Отношения между нами осложняли столетия взаимного недоверия.
Но когда в Ираке начинались военные действия – точнее, продолжались, поскольку они, похоже, не прекращались, – эти деревни стали тучей, нависшей над нашим маленьким езидским поселком. Все старые предрассудки переродились в ненависть, а ненависть порождает насилие. С тех пор как в 2003 году началась война Америки с Ираком, позже превратившаяся в жестокую междоусобицу, а под конец и в полномасштабный терроризм, мы все больше отдалялись друг от друга. Соседние деревни укрывали экстремистов, угрожавших христианам и мусульманам-несуннитам. Они считали езидов «кафирами», то есть неверными, которых незазорно убивать. В 2007 году экстремисты взорвали цистерну с топливом и три машины в двух езидских поселках километрах в пятнадцати от Кочо. Погибли сотни человек, решивших, что в машинах привезли товары на рынок.

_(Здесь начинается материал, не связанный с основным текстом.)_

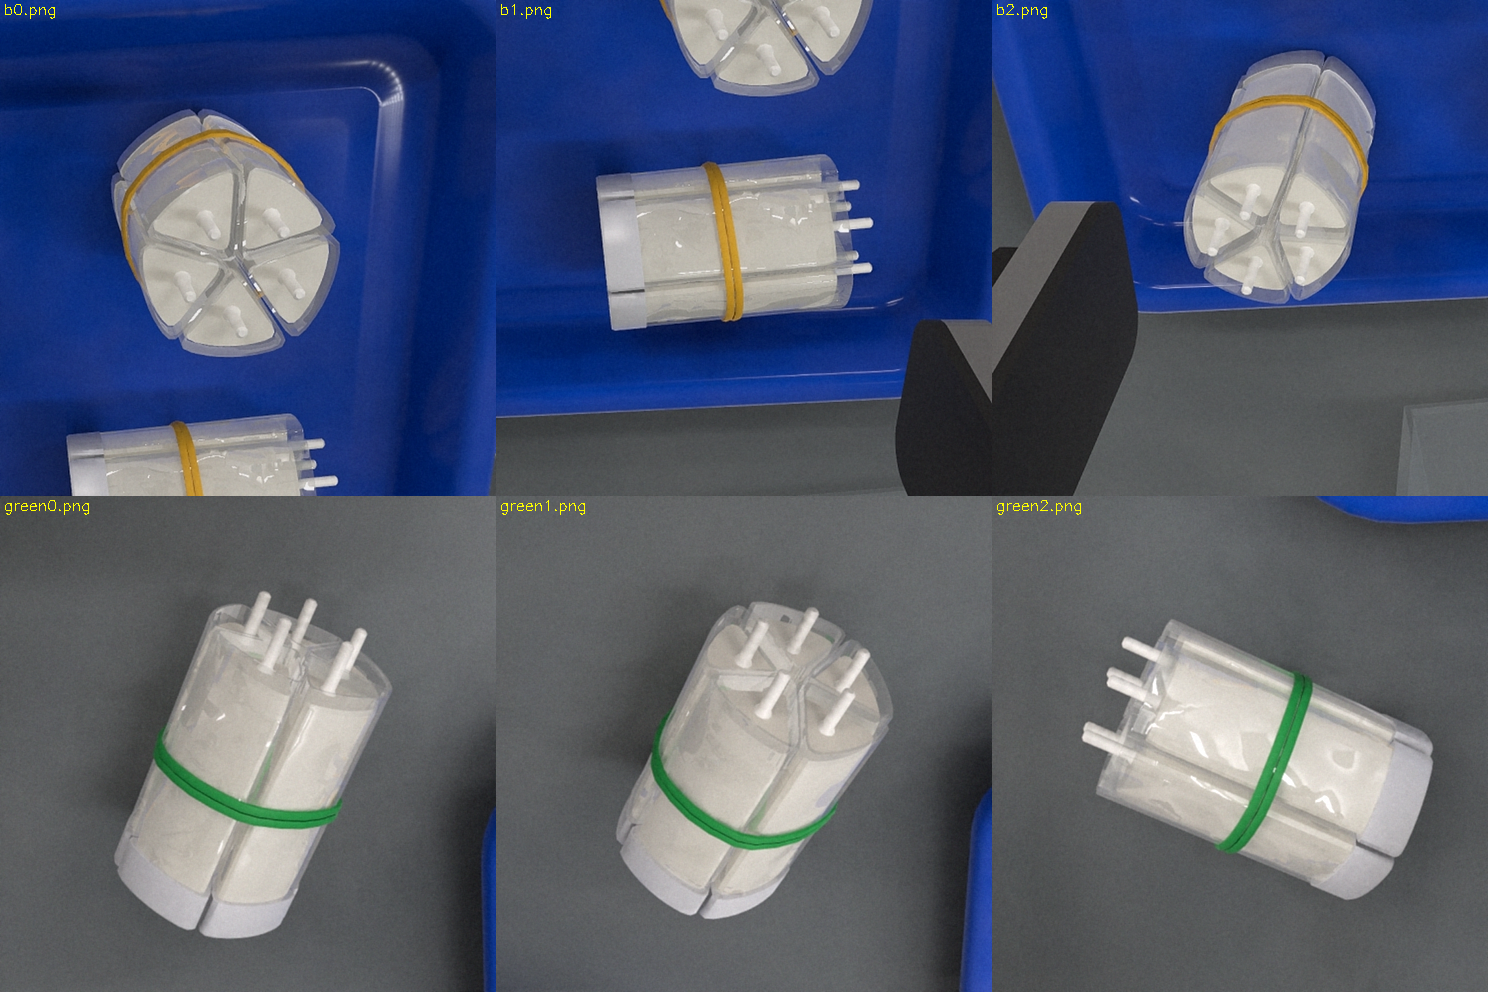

Езидизм – это древняя монотеистическая религия. Она распространяется устно духовными людьми, которым поручено излагать наши истории. Многие ее элементы схожи с другими религиями Ближнего Востока, от митраизма и зороастризма до ислама и иудаизма. Но она поистине уникальна, и понять ее трудно даже тем духовным людям, которые должны ее объяснять. Я представляю себе свою религию как древнее дерево с тысячами колец, и каждое кольцо – рассказ из долгой истории езидов. К сожалению, большинство этих рассказов трагичны.
Сегодня в мире проживает всего около одного миллиона езидов. Сколько я помню себя – и насколько я знаю то, что было до моего рождения, – мы всегда определяли себя как единый народ именно через религию. Но она же делала нас целью для более могущественных народов и групп, от оттоманов до баасистов Саддама, которые нападали на нас или заставляли перейти на свою сторону. Они оскорбляли нашу религию, утверждали, что мы поклоняемся дьяволу, называли нас нечистыми и требовали, чтобы мы отреклись от своей веры. Многие поколения езидов переживали гонения, которые должны были уничтожить нас, обратить в другую религию или просто согнать с земли и лишить нас нашего имущества. До 2014 года нас пытались уничтожить семьдесят три раза. Мы называли такие гонения османским словом «фирман» еще до того, как узнали слово «геноцид».
Так что неудивительно, что вся деревня впала в панику, когда за двух похищенных фермеров потребовали выкуп. «Сорок тысяч долларов, – заявили похитители по телефону. – Или приходите к нам с детьми, чтобы всеми семьями принять ислам». Иначе этих мужчин, сказали они, убьют.
Но вовсе не деньги заставили их жен в слезах упасть на колени перед нашим «мухтаром», или деревенским старостой, Ахмедом Джассо; да, сорок тысяч долларов – совершенно нереальная сумма, но, в конце концов, это всего лишь деньги. Мы знали, что фермеры скорее согласятся погибнуть, чем перейти в другую веру, поэтому жители заплакали от радости, узнав, что заложникам удалось сбежать. Они вылезли через разбитое окно, пробрались по пустым полям и явились домой живые, в пыли по колено и задыхающиеся от волнения и страха. Но похищения на этом не прекратились.
Вскоре после этого пропал Дишан – человек, которого мое семейство Таха наняло пасти овец. Его похитили на поле неподалеку от горы Синджар. Это стадо моя мать и мои братья собирали годами, и каждая новая овца была для нас новой победой. Мы гордились этими животными, любили их и, когда они не паслись, держали их во дворе.
Ежегодная стрижка была настоящим праздником. Мне нравилось смотреть, как мягкая шерсть облаками падает на землю, чувствовать ее резкий запах, слушать, как тихо и покорно блеют овцы. Я обожала спать под толстыми одеялами, которые моя мать Шами делала из овечьей шерсти, набивая ее между лоскутками разноцветной ткани. Иногда я так привязывалась к какому-нибудь ягненку, что мне приходилось убегать из дома, когда его собирались зарезать. Когда похитили Дишана, у нас было более сотни голов – целое небольшое состояние.
Вспомнив о том, что в прошлый раз похитители забрали курицу с цыплятами, мой брат Саид поехал к горе Синджар проверить овец.
– Уж конечно, они их угнали, – плакали мы. – Эти овцы – все, что у нас есть.
Но Саид позвонил матери и удивленно сообщил, что взяли только двух животных – старого малоподвижого барана и молодую овечку. Остальные мирно паслись, пощипывая буро-зеленую траву, и послушно пошли за братом домой.